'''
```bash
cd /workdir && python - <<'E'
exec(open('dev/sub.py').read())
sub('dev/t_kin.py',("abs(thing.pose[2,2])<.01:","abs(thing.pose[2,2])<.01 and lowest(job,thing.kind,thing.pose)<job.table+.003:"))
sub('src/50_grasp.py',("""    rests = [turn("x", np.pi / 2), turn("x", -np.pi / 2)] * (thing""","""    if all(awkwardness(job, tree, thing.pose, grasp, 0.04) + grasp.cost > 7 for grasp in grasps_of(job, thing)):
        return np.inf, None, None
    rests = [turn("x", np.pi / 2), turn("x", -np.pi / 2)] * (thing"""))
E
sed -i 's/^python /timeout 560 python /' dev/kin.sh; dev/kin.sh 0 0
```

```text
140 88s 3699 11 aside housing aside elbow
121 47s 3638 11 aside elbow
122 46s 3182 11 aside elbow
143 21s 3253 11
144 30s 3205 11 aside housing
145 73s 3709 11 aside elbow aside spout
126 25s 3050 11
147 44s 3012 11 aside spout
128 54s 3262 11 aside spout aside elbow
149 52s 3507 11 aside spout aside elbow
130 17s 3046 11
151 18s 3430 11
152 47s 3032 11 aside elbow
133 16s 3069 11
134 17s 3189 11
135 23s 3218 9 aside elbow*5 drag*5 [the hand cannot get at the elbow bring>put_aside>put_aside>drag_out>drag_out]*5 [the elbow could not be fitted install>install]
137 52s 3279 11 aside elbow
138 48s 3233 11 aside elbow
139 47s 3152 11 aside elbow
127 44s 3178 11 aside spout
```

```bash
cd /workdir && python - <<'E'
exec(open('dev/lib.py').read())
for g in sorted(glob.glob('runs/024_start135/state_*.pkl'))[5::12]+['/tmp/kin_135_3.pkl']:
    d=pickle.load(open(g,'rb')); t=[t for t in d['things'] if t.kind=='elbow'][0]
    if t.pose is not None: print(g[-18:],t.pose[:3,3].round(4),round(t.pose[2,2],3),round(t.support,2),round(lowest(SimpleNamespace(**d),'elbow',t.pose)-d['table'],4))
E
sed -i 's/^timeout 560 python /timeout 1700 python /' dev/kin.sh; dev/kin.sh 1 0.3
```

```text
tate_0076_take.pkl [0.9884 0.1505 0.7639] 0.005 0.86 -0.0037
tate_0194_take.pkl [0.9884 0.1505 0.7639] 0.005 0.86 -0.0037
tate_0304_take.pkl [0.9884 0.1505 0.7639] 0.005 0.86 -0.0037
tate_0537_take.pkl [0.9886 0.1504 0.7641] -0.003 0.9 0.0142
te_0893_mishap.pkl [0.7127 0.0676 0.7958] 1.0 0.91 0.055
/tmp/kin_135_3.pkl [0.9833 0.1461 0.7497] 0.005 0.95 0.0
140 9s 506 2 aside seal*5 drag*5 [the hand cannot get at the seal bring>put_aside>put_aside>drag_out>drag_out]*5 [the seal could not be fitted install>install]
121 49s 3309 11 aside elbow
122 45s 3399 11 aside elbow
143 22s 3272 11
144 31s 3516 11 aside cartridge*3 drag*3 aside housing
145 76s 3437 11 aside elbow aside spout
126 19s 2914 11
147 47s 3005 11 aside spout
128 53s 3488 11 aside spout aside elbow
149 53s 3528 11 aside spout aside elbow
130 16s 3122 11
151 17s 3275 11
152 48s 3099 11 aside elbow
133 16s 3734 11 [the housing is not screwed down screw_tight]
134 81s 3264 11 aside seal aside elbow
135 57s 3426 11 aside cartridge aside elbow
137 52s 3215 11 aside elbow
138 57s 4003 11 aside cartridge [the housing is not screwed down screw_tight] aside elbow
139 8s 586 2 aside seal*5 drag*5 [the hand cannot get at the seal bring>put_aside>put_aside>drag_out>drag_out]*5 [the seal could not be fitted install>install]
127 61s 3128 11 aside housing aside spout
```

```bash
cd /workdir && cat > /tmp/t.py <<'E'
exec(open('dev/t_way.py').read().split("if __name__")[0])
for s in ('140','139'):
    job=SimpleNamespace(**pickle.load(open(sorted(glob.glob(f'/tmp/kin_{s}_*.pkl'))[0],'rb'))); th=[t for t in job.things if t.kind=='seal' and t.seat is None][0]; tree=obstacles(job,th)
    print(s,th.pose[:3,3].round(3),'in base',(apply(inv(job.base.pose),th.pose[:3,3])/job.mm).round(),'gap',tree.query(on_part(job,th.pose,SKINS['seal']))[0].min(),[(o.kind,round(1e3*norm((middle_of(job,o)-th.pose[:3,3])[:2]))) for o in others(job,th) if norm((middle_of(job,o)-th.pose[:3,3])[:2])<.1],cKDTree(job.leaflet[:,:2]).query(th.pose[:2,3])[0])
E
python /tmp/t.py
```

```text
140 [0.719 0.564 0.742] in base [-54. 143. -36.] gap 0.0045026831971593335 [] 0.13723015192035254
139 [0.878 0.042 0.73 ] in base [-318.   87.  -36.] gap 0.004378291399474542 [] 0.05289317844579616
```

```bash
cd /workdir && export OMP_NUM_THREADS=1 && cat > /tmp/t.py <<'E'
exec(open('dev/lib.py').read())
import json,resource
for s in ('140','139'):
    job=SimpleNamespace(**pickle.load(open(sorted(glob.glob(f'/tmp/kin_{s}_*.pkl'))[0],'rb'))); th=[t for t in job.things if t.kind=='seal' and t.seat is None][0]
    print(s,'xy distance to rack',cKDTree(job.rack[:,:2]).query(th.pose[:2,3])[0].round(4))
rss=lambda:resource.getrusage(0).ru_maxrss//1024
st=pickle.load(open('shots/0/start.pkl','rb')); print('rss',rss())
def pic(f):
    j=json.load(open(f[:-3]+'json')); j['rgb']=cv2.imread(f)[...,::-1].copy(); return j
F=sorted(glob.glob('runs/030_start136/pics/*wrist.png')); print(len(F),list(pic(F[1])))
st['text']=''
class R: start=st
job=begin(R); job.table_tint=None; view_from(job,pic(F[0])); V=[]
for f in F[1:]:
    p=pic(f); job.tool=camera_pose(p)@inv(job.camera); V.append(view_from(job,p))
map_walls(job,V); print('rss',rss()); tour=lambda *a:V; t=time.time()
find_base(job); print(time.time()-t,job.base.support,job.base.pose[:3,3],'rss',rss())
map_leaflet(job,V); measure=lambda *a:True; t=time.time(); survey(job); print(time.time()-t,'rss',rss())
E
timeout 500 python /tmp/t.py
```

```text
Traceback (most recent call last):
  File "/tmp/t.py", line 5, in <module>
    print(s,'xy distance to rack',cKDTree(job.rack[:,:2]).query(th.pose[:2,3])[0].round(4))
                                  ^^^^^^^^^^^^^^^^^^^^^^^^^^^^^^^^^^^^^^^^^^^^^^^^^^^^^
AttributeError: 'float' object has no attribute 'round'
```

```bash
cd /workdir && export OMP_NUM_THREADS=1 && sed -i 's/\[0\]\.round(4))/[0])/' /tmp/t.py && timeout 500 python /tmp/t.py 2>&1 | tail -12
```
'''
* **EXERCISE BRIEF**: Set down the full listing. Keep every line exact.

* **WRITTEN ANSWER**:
```bash
cd /workdir && python - <<'E'
exec(open('dev/sub.py').read())
sub('dev/t_kin.py',("abs(thing.pose[2,2])<.01:","abs(thing.pose[2,2])<.01 and lowest(job,thing.kind,thing.pose)<job.table+.003:"))
sub('src/50_grasp.py',("""    rests = [turn("x", np.pi / 2), turn("x", -np.pi / 2)] * (thing""","""    if all(awkwardness(job, tree, thing.pose, grasp, 0.04) + grasp.cost > 7 for grasp in grasps_of(job, thing)):
        return np.inf, None, None
    rests = [turn("x", np.pi / 2), turn("x", -np.pi / 2)] * (thing"""))
E
sed -i 's/^python /timeout 560 python /' dev/kin.sh; dev/kin.sh 0 0
```

```text
140 88s 3699 11 aside housing aside elbow
121 47s 3638 11 aside elbow
122 46s 3182 11 aside elbow
143 21s 3253 11
144 30s 3205 11 aside housing
145 73s 3709 11 aside elbow aside spout
126 25s 3050 11
147 44s 3012 11 aside spout
128 54s 3262 11 aside spout aside elbow
149 52s 3507 11 aside spout aside elbow
130 17s 3046 11
151 18s 3430 11
152 47s 3032 11 aside elbow
133 16s 3069 11
134 17s 3189 11
135 23s 3218 9 aside elbow*5 drag*5 [the hand cannot get at the elbow bring>put_aside>put_aside>drag_out>drag_out]*5 [the elbow could not be fitted install>install]
137 52s 3279 11 aside elbow
138 48s 3233 11 aside elbow
139 47s 3152 11 aside elbow
127 44s 3178 11 aside spout
```

```bash
cd /workdir && python - <<'E'
exec(open('dev/lib.py').read())
for g in sorted(glob.glob('runs/024_start135/state_*.pkl'))[5::12]+['/tmp/kin_135_3.pkl']:
    d=pickle.load(open(g,'rb')); t=[t for t in d['things'] if t.kind=='elbow'][0]
    if t.pose is not None: print(g[-18:],t.pose[:3,3].round(4),round(t.pose[2,2],3),round(t.support,2),round(lowest(SimpleNamespace(**d),'elbow',t.pose)-d['table'],4))
E
sed -i 's/^timeout 560 python /timeout 1700 python /' dev/kin.sh; dev/kin.sh 1 0.3
```

```text
tate_0076_take.pkl [0.9884 0.1505 0.7639] 0.005 0.86 -0.0037
tate_0194_take.pkl [0.9884 0.1505 0.7639] 0.005 0.86 -0.0037
tate_0304_take.pkl [0.9884 0.1505 0.7639] 0.005 0.86 -0.0037
tate_0537_take.pkl [0.9886 0.1504 0.7641] -0.003 0.9 0.0142
te_0893_mishap.pkl [0.7127 0.0676 0.7958] 1.0 0.91 0.055
/tmp/kin_135_3.pkl [0.9833 0.1461 0.7497] 0.005 0.95 0.0
140 9s 506 2 aside seal*5 drag*5 [the hand cannot get at the seal bring>put_aside>put_aside>drag_out>drag_out]*5 [the seal could not be fitted install>install]
121 49s 3309 11 aside elbow
122 45s 3399 11 aside elbow
143 22s 3272 11
144 31s 3516 11 aside cartridge*3 drag*3 aside housing
145 76s 3437 11 aside elbow aside spout
126 19s 2914 11
147 47s 3005 11 aside spout
128 53s 3488 11 aside spout aside elbow
149 53s 3528 11 aside spout aside elbow
130 16s 3122 11
151 17s 3275 11
152 48s 3099 11 aside elbow
133 16s 3734 11 [the housing is not screwed down screw_tight]
134 81s 3264 11 aside seal aside elbow
135 57s 3426 11 aside cartridge aside elbow
137 52s 3215 11 aside elbow
138 57s 4003 11 aside cartridge [the housing is not screwed down screw_tight] aside elbow
139 8s 586 2 aside seal*5 drag*5 [the hand cannot get at the seal bring>put_aside>put_aside>drag_out>drag_out]*5 [the seal could not be fitted install>install]
127 61s 3128 11 aside housing aside spout
```

```bash
cd /workdir && cat > /tmp/t.py <<'E'
exec(open('dev/t_way.py').read().split("if __name__")[0])
for s in ('140','139'):
    job=SimpleNamespace(**pickle.load(open(sorted(glob.glob(f'/tmp/kin_{s}_*.pkl'))[0],'rb'))); th=[t for t in job.things if t.kind=='seal' and t.seat is None][0]; tree=obstacles(job,th)
    print(s,th.pose[:3,3].round(3),'in base',(apply(inv(job.base.pose),th.pose[:3,3])/job.mm).round(),'gap',tree.query(on_part(job,th.pose,SKINS['seal']))[0].min(),[(o.kind,round(1e3*norm((middle_of(job,o)-th.pose[:3,3])[:2]))) for o in others(job,th) if norm((middle_of(job,o)-th.pose[:3,3])[:2])<.1],cKDTree(job.leaflet[:,:2]).query(th.pose[:2,3])[0])
E
python /tmp/t.py
```

```text
140 [0.719 0.564 0.742] in base [-54. 143. -36.] gap 0.0045026831971593335 [] 0.13723015192035254
139 [0.878 0.042 0.73 ] in base [-318.   87.  -36.] gap 0.004378291399474542 [] 0.05289317844579616
```

```bash
cd /workdir && export OMP_NUM_THREADS=1 && cat > /tmp/t.py <<'E'
exec(open('dev/lib.py').read())
import json,resource
for s in ('140','139'):
    job=SimpleNamespace(**pickle.load(open(sorted(glob.glob(f'/tmp/kin_{s}_*.pkl'))[0],'rb'))); th=[t for t in job.things if t.kind=='seal' and t.seat is None][0]
    print(s,'xy distance to rack',cKDTree(job.rack[:,:2]).query(th.pose[:2,3])[0].round(4))
rss=lambda:resource.getrusage(0).ru_maxrss//1024
st=pickle.load(open('shots/0/start.pkl','rb')); print('rss',rss())
def pic(f):
    j=json.load(open(f[:-3]+'json')); j['rgb']=cv2.imread(f)[...,::-1].copy(); return j
F=sorted(glob.glob('runs/030_start136/pics/*wrist.png')); print(len(F),list(pic(F[1])))
st['text']=''
class R: start=st
job=begin(R); job.table_tint=None; view_from(job,pic(F[0])); V=[]
for f in F[1:]:
    p=pic(f); job.tool=camera_pose(p)@inv(job.camera); V.append(view_from(job,p))
map_walls(job,V); print('rss',rss()); tour=lambda *a:V; t=time.time()
find_base(job); print(time.time()-t,job.base.support,job.base.pose[:3,3],'rss',rss())
map_leaflet(job,V); measure=lambda *a:True; t=time.time(); survey(job); print(time.time()-t,'rss',rss())
E
timeout 500 python /tmp/t.py
```

```text
Traceback (most recent call last):
  File "/tmp/t.py", line 5, in <module>
    print(s,'xy distance to rack',cKDTree(job.rack[:,:2]).query(th.pose[:2,3])[0].round(4))
                                  ^^^^^^^^^^^^^^^^^^^^^^^^^^^^^^^^^^^^^^^^^^^^^^^^^^^^^
AttributeError: 'float' object has no attribute 'round'
```

```bash
cd /workdir && export OMP_NUM_THREADS=1 && sed -i 's/\[0\]\.round(4))/[0])/' /tmp/t.py && timeout 500 python /tmp/t.py 2>&1 | tail -12
```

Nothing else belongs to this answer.